OPINION

Reagan's Enduring Legacy of Silence


The Empty Closet | July 1, 2004
By Sebastian White

It seems eerily ironic that former President Ronald Reagan died when he did, on the fifth of June, for exactly 24 years earlier, former Secretary of State Henry Kissinger, stumping for then-candidate Reagan during a fundraising swing through Rochester, told a gathering of 800 local Republicans that President Jimmy Carter’s policies had put the nation on the cusp of "irreversible disaster."

In the aftermath of President Reagan’s death, a firestorm has erupted around the mainstream media and its (mostly) positive coverage of his enduring political legacy.  While Reagan boosters tout his contributions to the fall of communism and a drastic reduction of America's tax burden, his innumerable critics contend an incomplete record is being lauded, one that omits grave realities of his administration’s policies.

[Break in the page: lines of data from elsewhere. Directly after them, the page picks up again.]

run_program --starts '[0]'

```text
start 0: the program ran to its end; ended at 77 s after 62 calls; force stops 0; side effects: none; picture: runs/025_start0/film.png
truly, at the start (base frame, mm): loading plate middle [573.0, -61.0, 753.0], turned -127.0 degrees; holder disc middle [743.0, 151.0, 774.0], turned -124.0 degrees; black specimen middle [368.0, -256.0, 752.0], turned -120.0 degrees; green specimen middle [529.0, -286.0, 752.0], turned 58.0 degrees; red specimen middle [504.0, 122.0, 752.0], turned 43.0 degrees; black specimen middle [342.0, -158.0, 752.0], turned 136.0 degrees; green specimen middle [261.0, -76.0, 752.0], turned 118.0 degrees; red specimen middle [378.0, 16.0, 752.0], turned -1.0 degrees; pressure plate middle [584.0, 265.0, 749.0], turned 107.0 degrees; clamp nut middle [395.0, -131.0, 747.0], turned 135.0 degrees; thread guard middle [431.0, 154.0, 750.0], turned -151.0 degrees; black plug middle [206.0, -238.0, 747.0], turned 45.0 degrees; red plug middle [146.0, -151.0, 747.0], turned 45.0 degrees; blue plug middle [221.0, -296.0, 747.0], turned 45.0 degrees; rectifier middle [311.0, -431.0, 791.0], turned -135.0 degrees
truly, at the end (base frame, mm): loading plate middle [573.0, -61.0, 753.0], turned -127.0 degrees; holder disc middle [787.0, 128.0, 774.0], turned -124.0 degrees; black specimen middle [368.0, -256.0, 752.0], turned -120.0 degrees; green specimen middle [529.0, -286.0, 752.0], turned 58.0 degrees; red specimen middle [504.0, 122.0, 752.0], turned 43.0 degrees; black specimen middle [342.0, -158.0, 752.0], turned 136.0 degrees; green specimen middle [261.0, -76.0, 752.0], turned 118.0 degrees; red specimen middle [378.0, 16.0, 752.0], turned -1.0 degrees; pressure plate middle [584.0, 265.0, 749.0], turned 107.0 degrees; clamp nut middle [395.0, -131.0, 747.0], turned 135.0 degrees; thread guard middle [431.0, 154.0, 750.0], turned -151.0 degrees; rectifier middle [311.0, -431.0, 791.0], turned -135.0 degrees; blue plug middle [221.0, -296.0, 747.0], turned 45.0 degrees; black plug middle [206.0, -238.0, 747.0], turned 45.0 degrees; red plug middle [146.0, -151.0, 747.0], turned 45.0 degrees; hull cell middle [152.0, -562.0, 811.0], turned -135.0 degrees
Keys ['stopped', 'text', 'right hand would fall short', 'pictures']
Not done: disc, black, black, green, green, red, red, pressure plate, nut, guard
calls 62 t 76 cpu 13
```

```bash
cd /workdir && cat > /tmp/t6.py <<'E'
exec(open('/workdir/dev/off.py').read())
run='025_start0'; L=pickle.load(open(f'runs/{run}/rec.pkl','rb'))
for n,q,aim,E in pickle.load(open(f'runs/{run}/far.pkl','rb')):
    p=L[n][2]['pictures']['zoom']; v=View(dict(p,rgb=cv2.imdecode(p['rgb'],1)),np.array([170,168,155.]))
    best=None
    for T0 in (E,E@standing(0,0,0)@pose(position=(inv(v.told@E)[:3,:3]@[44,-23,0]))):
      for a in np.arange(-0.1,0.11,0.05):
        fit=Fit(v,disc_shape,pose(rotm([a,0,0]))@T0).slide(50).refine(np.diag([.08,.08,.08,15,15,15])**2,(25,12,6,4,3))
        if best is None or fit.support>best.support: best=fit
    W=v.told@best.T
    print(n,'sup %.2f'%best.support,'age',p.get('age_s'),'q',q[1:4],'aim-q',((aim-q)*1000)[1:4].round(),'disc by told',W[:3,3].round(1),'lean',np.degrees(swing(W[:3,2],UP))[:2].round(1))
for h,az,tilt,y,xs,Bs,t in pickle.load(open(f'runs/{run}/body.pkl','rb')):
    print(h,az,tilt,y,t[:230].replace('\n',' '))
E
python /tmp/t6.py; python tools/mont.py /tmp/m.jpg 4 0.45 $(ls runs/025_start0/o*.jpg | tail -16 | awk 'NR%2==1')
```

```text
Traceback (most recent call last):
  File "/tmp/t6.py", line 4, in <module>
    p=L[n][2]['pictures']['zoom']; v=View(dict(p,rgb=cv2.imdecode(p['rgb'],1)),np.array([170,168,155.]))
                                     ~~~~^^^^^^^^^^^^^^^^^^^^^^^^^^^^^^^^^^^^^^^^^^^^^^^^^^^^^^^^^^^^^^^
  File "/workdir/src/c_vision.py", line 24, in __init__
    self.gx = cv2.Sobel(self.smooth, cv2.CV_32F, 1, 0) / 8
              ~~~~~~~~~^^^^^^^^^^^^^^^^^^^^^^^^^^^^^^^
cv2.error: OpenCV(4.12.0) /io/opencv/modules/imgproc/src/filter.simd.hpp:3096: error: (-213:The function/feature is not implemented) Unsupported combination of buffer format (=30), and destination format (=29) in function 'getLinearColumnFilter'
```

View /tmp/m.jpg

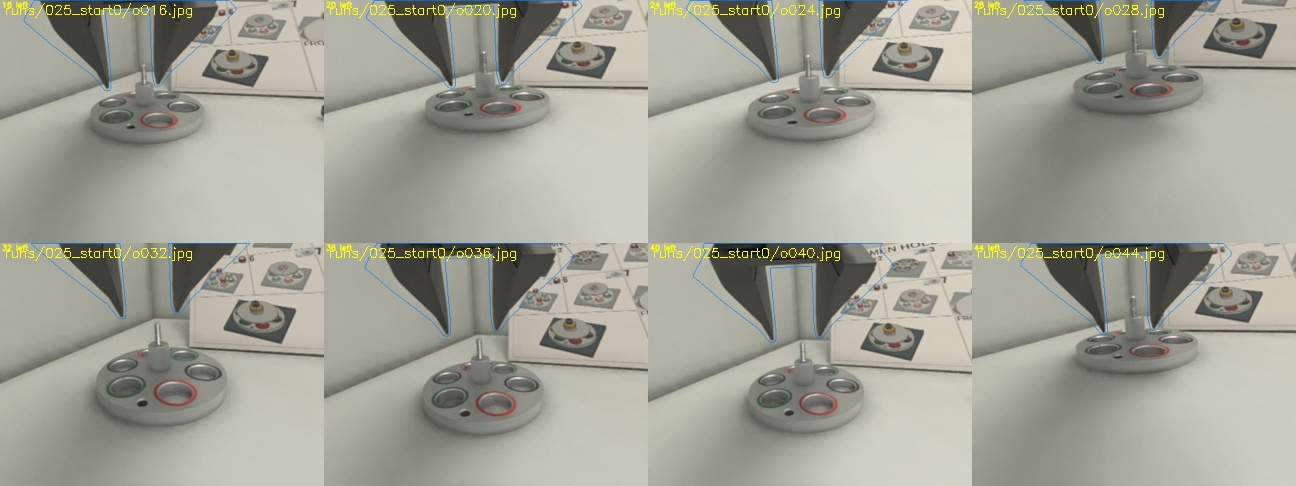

As our emotional and temporal distance from Reagan’s death and his deeply emotional sunset interment move further from our consciousness, the mainstream and LGBT press are taking more liberty—rightfully so—by critically examining Reagan’s response to the AIDS epidemic, a public health crisis that emerged during his presidency and which some perceive to be his administration’s own "irreversible disaster."

While the world watched Reagan's funeral cortege snake its way along the hilly southern California coastline, the topic of conversation at a crowded rooftop gathering in Boston’s predominantly gay South End neighborhood was, predictably, Reagan on AIDS.  In a paroxysm of frustration shared by so many who felt Reagan didn’t do enough to prevent the spread of the disease, one guest said of the Gipper, only half tongue-in-cheek, "they can’t get him in the ground fast enough."

Not surprisingly, her comment was especially well received among many of the older party guests, those who witnessed the devastating death toll when AIDS first surfaced.  But it would be irresponsible to project full blame onto Reagan for the epidemic that today grips the lives of an estimated 40 million people worldwide.  Still, it's undeniable that his inaction did hamper efforts to contain, or at least slow, the virus in its early years when open discourse and an unwavering infusion of cold hard cash were desperately needed in the search for answers. 

By failing to position itself as a leader in the fight against AIDS, the Reagan administration also reinforced the public perception that the disease merited little concern since it only affected people living on the fringes of society, those for whom we should care little: gay men (the perverse), injection drug users (the self-indulgently weak), and Haitian immigrants (the hopelessly poor). 

Reagan's administration’s fears, and a nation's lack of information, were evident in 1980s public opinion polls in which one-quarter to one-third of Americans either expressed support for quarantining people with AIDS, or said they were concerned about the impact of allowing children with AIDS in the public schools. 

Looking at the complex and ever-changing virology that characterizes today's race for a cure, Reagan's inaction and his apparent inability to even utter the condition's name in public until mid-1987, six years after the first cases were reported in the New York Times and after thousands had died and even more had been infected, was a crushingly sad setback. 

But even when President Reagan finally acted on AIDS issues, thanks to the gathering pressure from gay men and from the public health community, his credibility had been sullied and he was never able to shake his image as a compassionless conservative.  The first Presidential Commission on the HIV Epidemic, created in 1987, did not include a single gay man, despite the fact that 75% of those infected at the time of committee's inception were gay.  It took a concerted backlash before that panel gave in to demands from the gay community to expand and more accurately represent affected communities.

Assertions that Reagan cared little about the growing AIDS crisis have only been strengthened in recent years by reports that his Surgeon General, Dr. C. Everett Koop, couldn't get an audience at the socially conservative White House to discuss the matter. Koop has been quoted as saying that behind closed doors, the feeling in the administration was that people with AIDS were "only getting what they justly deserve."

AIDS truly was—and continues to be—a political fight for hearts and minds, one that Koop sadly lost in those early years. 

Reagan’s "silence was deafening," according to Mervyn Silverman, director of San Francisco's Department of Public Health during the 1980s.  It’s unsurprising, then, that for many people, Reagan’s enduring legacy won’t necessarily be his efforts to loosen the grip of communism around the world, his controversial "Reaganomics," or his backpedaling on civil rights. 

In the words of Allen White, a San Francisco writer, "history may ultimately judge his presidency by the thousands who have and will die of AIDS."

Indeed, it will be up to the future generations to establish for themselves what Reagan meant for America and for the world, and to examine carefully whether AIDS really had to become an "irreversible disaster"—both medically and politically—that it became under the aegis of the intriguing character who rose from rags to Hollywood riches to become America's 40th president.